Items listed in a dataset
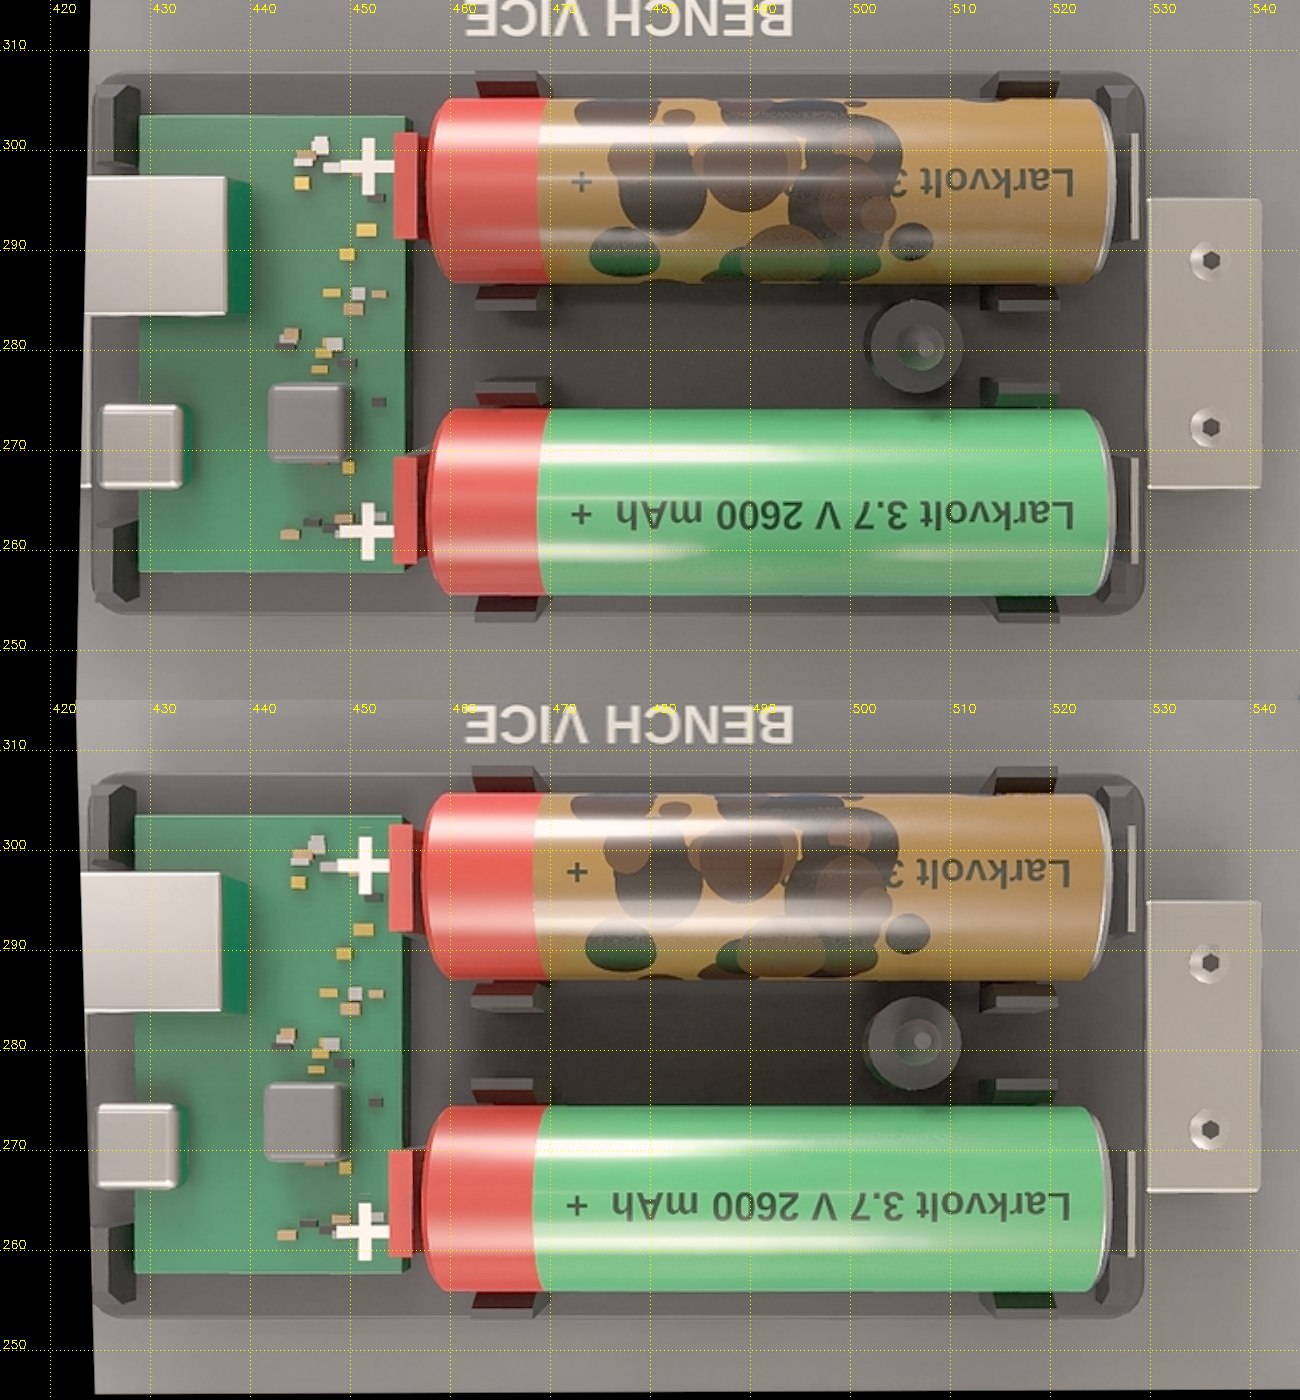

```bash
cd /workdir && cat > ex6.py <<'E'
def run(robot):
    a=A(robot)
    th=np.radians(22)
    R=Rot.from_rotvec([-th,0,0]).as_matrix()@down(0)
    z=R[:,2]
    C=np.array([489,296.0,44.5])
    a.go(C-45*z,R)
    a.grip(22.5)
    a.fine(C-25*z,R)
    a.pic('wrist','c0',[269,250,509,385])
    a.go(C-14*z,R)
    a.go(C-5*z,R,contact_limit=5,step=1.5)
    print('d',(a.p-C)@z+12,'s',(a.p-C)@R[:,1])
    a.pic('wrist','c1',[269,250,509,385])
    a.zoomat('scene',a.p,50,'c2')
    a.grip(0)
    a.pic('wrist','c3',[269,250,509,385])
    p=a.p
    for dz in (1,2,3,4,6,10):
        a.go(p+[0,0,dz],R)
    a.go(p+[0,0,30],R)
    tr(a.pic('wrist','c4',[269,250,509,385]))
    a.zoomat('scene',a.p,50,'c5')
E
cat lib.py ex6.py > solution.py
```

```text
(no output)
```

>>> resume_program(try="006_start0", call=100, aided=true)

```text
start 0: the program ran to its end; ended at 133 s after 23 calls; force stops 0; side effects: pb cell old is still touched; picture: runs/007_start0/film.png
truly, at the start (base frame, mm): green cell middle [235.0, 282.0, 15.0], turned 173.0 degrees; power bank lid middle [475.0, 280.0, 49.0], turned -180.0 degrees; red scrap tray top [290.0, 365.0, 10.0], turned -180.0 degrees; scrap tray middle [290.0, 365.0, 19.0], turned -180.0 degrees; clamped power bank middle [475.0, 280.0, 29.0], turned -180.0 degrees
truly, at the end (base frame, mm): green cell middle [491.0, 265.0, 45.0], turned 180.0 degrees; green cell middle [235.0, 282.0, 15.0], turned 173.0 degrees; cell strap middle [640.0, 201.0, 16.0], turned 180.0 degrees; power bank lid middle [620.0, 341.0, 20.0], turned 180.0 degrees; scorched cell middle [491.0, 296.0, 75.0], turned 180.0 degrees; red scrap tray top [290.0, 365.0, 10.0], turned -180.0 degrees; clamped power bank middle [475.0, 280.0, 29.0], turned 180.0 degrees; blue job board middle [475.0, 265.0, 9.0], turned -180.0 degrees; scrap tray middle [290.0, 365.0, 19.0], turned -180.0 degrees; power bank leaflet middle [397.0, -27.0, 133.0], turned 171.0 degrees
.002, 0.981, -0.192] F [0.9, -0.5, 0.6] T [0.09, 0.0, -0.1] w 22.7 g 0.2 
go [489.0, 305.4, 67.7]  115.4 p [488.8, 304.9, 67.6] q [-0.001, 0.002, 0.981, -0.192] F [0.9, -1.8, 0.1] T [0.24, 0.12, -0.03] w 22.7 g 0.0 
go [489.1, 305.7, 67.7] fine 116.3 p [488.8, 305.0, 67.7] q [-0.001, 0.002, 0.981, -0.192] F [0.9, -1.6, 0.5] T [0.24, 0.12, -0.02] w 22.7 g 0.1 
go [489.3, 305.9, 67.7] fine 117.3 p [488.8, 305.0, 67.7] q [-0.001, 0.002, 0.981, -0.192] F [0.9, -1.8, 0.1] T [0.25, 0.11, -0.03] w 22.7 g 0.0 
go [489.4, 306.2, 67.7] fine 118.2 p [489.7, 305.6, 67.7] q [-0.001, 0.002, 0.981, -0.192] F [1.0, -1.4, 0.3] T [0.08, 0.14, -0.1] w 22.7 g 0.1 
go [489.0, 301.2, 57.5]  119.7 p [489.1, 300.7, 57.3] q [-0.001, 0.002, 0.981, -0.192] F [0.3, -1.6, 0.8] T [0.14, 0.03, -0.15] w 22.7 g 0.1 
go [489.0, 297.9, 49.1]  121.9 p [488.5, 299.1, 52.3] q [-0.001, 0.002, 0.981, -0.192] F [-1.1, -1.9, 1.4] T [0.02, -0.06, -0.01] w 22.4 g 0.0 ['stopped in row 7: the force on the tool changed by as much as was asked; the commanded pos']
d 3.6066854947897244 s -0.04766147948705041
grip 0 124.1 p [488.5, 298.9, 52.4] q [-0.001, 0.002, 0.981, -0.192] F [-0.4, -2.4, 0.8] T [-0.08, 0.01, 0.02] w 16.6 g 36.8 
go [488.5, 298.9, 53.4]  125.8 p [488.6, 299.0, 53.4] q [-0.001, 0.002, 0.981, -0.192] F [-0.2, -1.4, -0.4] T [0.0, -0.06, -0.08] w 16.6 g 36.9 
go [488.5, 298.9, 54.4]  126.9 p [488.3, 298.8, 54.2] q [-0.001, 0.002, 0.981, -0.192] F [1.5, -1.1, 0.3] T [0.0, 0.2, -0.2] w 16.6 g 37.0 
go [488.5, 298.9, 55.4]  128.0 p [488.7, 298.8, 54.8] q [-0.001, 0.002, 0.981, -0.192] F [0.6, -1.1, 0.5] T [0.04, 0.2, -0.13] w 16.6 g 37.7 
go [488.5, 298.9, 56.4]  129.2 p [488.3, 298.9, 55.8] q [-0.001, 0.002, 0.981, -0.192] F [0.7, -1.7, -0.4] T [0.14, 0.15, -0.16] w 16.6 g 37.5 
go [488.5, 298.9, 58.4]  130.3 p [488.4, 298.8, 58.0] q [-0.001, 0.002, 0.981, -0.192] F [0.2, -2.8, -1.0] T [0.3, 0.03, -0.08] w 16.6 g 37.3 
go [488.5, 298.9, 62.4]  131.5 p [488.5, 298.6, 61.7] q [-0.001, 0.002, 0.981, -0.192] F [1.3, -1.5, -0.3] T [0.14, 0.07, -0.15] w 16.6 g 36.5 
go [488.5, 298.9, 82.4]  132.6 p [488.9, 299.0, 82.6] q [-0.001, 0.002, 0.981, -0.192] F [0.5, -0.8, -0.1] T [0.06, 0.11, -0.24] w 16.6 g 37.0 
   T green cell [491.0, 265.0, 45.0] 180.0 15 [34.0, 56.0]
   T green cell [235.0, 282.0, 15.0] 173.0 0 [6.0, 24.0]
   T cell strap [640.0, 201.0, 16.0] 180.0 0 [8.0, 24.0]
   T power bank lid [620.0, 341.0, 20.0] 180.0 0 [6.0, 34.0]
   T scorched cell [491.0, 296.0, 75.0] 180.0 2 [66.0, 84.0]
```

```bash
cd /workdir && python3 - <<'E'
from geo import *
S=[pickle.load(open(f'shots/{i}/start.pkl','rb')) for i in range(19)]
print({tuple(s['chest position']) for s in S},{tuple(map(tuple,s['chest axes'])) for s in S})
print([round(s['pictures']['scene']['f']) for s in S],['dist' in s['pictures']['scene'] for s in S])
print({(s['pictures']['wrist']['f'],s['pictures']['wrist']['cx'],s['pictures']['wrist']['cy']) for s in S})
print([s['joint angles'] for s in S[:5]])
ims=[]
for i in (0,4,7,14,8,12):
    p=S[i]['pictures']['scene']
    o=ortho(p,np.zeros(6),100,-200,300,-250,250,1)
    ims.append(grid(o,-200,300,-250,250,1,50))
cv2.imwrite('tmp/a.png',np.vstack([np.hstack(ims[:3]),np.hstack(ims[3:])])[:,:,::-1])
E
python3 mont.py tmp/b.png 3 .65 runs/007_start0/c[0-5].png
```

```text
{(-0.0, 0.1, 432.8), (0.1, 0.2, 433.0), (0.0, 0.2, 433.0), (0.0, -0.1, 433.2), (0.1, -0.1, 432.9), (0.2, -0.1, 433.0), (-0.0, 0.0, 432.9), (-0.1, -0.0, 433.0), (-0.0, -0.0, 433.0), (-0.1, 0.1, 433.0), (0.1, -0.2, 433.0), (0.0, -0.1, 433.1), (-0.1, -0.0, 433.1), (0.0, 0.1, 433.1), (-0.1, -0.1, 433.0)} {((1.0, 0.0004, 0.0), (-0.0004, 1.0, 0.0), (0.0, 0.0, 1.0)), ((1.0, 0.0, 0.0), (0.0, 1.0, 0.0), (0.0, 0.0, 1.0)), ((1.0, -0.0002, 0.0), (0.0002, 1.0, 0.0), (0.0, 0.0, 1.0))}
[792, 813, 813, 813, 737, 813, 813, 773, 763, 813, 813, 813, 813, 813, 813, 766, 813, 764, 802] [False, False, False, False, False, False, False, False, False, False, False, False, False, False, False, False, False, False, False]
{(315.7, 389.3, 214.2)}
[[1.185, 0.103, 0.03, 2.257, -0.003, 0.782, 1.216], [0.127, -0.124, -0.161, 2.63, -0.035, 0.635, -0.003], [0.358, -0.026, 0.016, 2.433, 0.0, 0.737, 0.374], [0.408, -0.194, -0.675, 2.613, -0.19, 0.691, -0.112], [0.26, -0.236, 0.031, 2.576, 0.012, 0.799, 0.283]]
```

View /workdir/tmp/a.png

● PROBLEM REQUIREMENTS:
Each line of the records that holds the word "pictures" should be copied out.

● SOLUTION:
print([round(s['pictures']['scene']['f']) for s in S],['dist' in s['pictures']['scene'] for s in S])
print({(s['pictures']['wrist']['f'],s['pictures']['wrist']['cx'],s['pictures']['wrist']['cy']) for s in S})
    p=S[i]['pictures']['scene']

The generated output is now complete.